Nutzungs- und Erschließungskonzept: Altes Rathaus und Ratswaage

Neue Nutzungsideen für das Alte Rathaus

Von Juliane Hofmann

Die Stadt Einbeck hat zu einer öffentlichen Präsentation des Nutzungs- und Erschließungskonzeptes für das Alte Rathaus und die Ratswaage in die Halle des Einbecker Wahrzeichens eingeladen. Den Auftrag zur Konzepterstellung hatte das Projekt Fachwerk-Fünfeck in Zusammenarbeit mit der Stadt Einbeck an das Büro SHH Architekten Hildesheim erteilt, das einen Beitrag zur deutlich stärkeren Nutzung der städtischen Immobilien leisten soll. „Das Rathaus stellt die Würde einer Stadtgesellschaft dar“, sagte Stadtbaurat Frithjof Look zur Begrüßung. „Es wird geliebt, es ist in unseren Köpfen, aber es steht teilweise leer.“ Dem Sinnbild der Gesellschaft neues Leben – auch im Innenraum – zu geben, sei Hintergrund des vorgestellten Konzeptes.

Dagmar Schierholz und Marco Evers vom Büro SHH Architekten stellten zunächst ihre Aufgabe der barrierefreien Erschließung der drei Stockwerke in den Vordergrund. Nach Überlegungen des Planungsbüros wären für einen Aufzug zunächst drei Standorte untersucht worden. Empfohlen wurde schließlich ein innenliegender Schacht an der östlichen Giebelwand, weil der Eingang vom Marktplatz aus gut zu erreichen sei und diese Lösung nur sehr geringe Veränderungen an der denkmalgeschützten Fassade bedürfe.

Für die Nutzung des Kellergeschosses gilt: um eine realistische Geschosshöhe zu erzeugen, müsste der Fußboden auf das historische Niveau abgesenkt werden. Der Gewölbekeller stünde damit als nutzbarer Raum für Tourismus und Stadtführungen zur Verfügung – eine Inszenierung des eingelagerten Ratsbieres inbegriffen. Eine zweite Variante zeigte eine mögliche gastronomische Nutzung der Kellerräume.
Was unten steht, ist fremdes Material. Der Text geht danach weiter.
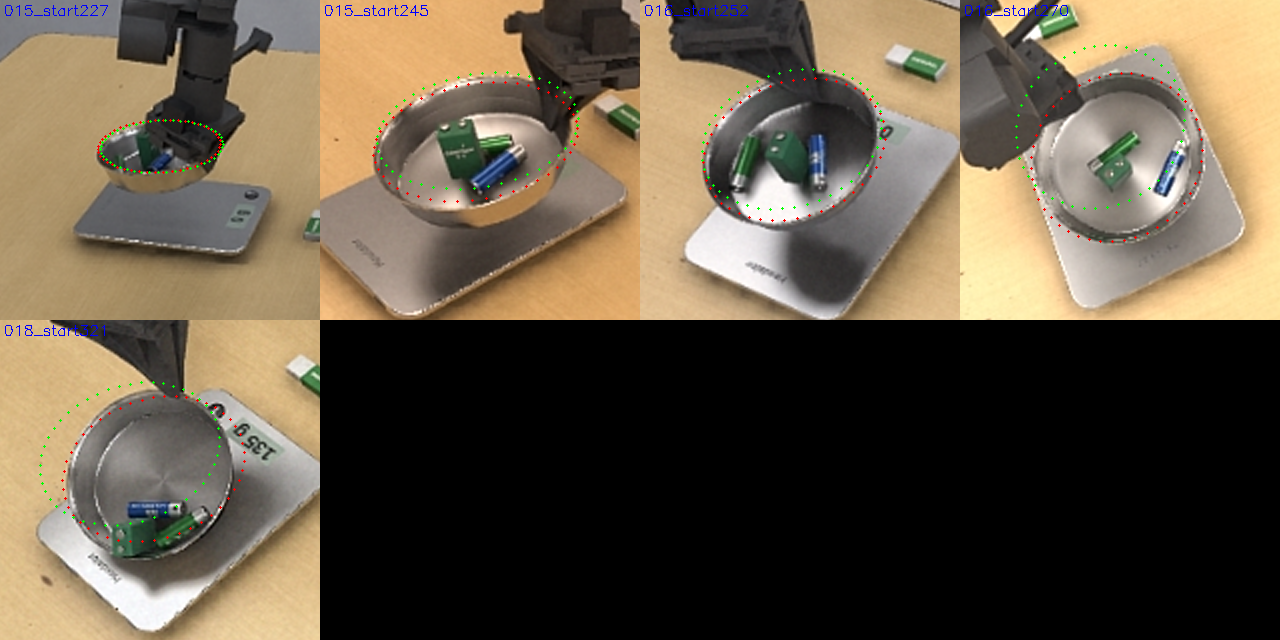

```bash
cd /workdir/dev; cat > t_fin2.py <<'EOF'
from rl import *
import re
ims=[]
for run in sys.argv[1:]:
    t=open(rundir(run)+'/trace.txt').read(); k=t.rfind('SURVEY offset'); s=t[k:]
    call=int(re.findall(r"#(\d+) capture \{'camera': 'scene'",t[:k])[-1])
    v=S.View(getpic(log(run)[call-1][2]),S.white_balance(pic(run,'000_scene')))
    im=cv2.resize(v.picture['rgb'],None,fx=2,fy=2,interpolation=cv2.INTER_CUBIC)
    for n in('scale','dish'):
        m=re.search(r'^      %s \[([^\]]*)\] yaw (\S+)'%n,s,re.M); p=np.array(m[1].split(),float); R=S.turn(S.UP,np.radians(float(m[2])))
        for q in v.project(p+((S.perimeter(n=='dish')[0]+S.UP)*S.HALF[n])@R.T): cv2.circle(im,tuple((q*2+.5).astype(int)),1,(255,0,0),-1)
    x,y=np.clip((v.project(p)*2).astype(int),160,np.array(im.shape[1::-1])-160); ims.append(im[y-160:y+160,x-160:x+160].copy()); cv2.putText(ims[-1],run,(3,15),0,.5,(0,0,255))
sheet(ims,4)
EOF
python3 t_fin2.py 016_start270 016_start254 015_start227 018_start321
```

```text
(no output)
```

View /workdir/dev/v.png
Das Erdgeschoss mit der Rathaushalle soll im Wesentlichen bestehen bleiben, wird jedoch mit moderner Veranstaltungstechnik ausgestattet. Durch den neuen Standort des Aufzuges ergäbe sich ein weiterer Eingang zum Raum und eine mögliche Integration eines heute als Stuhllager genutzten Raumes für die Ausstellung von stadtrelevanten Themen. Auch die Rathaushalle sollte in diesem Fall regelmäßig für Besucher geöffnet sein und in Vitrinen beispielsweise Objekte der Stadtgeschichte zeigen. Mit wenigen Handgriffen wäre die optimierte Möblierung für Vorträge und Ratssitzungen umzubauen.

Die größten Veränderungen zeigten die Ideen für das 1. Obergeschoss. Die mangelhafte Trittschalldämmung zur darunterliegenden Rathaushalle stocken die Planer auf und legen alle Versorgungsleitungen in den Boden. Daraus ergäben sich aus Sicht des Büros zwei mögliche beispielhafte Nutzungen: ein Gästehaus der Stadt mit kleinen Appartements oder eine repräsentative Büroetage. In der anschließenden Diskussion waren vor allem die Nutzungsempfehlungen für das Obergeschoss Anlass für Fragen, Bedenken aber auch Begeisterung. Stadtbaurat Look betonte, dass man von städtischer Seite damit gerechnet hätte und genau den gewünschten Effekt erzielt habe: die Bürger seien aufgefordert sich über die Zukunft von Rathaus und Ratswaage Gedanken zu machen und sich auszutauschen.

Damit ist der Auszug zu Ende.